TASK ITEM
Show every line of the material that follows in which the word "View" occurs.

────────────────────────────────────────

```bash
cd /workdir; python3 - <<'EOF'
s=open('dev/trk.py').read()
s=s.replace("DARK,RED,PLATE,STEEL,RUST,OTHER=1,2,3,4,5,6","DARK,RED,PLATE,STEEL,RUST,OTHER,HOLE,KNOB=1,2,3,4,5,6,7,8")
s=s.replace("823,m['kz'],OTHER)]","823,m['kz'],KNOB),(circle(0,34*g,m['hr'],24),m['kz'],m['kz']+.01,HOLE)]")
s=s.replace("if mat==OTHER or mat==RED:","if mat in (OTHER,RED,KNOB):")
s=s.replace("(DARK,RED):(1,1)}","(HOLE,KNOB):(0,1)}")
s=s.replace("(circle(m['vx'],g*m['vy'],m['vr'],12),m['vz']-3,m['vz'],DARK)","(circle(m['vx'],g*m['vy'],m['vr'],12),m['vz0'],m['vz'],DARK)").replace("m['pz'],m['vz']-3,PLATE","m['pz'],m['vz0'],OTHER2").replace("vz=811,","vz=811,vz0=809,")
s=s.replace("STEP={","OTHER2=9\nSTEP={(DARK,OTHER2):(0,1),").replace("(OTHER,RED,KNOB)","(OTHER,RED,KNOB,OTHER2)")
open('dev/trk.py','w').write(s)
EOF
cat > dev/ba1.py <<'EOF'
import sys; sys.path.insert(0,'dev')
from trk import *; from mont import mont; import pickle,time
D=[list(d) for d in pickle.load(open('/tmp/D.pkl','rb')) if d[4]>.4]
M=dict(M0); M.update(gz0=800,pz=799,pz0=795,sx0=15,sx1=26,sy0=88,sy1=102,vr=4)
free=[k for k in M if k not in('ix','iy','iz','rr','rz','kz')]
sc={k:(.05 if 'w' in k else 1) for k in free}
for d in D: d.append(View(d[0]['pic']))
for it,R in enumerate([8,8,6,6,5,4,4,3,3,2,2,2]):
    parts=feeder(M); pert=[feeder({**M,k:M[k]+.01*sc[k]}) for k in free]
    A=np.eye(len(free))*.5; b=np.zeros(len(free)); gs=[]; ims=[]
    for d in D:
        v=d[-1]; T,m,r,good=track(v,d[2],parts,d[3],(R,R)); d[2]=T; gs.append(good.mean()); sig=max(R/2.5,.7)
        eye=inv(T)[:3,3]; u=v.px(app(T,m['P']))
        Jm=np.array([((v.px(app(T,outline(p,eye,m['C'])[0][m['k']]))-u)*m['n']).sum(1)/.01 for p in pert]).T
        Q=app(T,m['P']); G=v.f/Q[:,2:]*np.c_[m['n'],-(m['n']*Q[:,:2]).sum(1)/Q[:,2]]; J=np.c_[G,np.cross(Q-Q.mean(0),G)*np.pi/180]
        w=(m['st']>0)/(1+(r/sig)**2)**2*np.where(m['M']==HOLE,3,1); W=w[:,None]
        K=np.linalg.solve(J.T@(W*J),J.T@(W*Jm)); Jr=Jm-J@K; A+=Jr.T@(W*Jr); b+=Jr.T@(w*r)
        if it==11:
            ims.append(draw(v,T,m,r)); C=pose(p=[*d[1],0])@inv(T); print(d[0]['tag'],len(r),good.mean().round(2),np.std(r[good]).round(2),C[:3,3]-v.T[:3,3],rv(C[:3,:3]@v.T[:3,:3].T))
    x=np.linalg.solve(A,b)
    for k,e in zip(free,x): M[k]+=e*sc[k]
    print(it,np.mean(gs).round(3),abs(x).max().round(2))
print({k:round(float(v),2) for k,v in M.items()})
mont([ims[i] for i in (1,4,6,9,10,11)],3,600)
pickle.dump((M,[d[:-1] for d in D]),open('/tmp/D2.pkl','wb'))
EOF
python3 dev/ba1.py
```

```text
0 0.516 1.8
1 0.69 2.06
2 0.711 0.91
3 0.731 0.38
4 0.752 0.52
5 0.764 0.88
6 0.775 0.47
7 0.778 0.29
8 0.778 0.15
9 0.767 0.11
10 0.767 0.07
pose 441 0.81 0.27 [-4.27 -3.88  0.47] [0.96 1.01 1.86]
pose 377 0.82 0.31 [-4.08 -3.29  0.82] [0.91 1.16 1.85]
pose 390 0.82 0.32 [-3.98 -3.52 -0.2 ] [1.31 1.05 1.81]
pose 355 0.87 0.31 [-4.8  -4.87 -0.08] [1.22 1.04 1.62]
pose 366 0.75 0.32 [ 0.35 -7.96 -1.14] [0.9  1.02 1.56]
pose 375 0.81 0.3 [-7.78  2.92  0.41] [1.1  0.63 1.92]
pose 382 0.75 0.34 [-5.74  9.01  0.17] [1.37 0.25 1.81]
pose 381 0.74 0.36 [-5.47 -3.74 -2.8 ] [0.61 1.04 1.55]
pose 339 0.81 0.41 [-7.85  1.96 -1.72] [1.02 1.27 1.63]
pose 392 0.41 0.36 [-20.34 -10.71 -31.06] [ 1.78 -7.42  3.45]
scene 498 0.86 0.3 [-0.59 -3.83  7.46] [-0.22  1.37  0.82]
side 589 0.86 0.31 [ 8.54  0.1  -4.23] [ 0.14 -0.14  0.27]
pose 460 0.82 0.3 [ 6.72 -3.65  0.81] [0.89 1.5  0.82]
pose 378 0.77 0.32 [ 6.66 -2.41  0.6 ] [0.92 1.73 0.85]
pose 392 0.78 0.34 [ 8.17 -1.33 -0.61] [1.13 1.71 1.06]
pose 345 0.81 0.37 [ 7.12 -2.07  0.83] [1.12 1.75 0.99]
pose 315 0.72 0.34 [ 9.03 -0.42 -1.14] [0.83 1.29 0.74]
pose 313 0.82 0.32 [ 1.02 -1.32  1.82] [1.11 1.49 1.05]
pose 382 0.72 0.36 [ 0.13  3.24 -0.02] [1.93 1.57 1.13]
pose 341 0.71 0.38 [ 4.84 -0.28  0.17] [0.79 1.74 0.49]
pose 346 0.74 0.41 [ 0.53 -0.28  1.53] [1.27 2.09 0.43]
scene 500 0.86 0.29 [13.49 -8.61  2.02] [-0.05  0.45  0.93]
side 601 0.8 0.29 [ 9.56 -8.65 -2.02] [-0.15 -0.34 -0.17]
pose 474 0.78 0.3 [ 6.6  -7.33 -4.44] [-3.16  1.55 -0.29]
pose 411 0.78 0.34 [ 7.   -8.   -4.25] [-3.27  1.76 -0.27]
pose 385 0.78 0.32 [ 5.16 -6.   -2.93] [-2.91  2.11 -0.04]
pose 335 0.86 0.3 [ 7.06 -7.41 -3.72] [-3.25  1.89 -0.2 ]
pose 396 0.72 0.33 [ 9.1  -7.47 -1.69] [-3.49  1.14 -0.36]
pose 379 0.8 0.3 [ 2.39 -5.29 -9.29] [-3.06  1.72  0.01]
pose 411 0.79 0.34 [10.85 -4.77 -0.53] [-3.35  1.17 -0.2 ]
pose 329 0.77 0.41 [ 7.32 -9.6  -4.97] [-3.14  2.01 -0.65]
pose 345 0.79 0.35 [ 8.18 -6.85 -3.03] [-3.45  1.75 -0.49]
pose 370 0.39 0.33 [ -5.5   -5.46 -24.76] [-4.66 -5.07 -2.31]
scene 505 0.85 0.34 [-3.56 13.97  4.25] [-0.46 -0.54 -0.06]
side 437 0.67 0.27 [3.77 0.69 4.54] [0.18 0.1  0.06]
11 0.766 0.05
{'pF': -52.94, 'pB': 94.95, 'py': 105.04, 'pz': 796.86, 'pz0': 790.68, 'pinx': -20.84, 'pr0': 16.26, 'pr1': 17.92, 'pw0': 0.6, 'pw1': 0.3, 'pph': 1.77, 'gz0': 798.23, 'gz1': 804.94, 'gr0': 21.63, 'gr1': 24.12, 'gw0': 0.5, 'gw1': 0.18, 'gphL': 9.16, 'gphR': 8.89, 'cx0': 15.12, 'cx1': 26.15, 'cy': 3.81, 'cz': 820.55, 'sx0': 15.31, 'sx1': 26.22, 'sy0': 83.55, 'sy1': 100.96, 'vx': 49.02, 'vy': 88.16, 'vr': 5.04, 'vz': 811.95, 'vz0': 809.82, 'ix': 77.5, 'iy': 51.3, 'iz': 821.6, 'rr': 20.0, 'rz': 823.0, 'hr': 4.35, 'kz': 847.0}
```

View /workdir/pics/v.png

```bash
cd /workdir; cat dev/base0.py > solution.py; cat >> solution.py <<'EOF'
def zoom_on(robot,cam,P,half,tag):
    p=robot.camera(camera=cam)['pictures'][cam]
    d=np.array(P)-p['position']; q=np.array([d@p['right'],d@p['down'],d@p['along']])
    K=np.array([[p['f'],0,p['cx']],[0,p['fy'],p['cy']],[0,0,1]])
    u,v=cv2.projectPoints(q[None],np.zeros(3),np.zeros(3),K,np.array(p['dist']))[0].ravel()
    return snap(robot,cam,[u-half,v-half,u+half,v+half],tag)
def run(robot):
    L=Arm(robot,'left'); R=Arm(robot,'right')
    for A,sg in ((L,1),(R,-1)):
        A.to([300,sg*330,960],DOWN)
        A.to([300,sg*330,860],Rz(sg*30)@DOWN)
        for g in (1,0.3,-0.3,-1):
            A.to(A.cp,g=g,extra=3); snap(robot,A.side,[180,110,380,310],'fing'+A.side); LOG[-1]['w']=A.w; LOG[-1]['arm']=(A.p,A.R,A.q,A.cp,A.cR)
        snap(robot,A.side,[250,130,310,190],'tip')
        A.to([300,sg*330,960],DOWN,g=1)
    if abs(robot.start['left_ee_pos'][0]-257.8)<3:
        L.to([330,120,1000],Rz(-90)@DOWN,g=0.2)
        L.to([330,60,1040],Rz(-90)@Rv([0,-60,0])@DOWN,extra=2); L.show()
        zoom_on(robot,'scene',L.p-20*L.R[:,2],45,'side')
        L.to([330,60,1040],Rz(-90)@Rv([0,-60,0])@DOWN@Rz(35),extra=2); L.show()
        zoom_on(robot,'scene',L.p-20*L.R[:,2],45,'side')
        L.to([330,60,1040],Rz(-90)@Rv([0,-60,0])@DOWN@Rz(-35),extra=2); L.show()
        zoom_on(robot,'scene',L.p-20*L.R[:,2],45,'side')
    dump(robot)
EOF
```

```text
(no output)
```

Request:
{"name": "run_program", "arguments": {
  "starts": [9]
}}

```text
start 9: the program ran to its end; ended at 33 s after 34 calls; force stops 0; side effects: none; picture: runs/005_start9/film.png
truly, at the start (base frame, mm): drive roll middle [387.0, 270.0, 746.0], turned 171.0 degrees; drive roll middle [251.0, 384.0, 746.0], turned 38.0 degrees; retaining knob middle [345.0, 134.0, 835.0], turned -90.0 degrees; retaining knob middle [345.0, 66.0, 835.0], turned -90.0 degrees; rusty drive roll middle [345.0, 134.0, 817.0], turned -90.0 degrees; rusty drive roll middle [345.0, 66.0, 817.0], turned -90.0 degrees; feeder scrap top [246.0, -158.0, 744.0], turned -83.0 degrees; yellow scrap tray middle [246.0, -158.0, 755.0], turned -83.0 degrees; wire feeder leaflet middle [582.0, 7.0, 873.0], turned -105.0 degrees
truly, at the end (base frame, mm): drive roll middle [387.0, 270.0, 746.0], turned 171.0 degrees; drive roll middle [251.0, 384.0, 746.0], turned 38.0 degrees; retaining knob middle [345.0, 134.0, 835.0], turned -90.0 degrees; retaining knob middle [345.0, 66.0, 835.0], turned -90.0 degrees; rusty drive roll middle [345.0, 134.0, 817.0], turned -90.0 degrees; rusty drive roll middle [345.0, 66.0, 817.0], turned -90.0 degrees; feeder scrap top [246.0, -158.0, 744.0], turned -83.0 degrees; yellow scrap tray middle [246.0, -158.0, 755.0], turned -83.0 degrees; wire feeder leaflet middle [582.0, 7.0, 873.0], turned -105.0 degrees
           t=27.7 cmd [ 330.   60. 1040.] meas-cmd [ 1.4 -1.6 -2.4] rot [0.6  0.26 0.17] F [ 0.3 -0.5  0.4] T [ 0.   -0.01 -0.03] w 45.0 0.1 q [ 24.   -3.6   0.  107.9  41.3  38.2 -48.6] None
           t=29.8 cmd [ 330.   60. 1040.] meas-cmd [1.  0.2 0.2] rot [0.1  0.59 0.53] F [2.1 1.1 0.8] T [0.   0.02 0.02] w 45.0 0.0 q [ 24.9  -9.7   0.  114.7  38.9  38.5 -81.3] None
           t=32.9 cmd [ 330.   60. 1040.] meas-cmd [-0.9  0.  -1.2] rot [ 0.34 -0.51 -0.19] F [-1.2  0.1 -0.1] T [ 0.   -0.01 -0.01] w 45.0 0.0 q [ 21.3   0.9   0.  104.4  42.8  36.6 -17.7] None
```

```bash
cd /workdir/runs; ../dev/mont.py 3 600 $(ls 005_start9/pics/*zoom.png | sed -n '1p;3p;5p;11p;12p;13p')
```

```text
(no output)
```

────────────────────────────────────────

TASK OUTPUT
for d in D: d.append(View(d[0]['pic']))
View /workdir/pics/v.png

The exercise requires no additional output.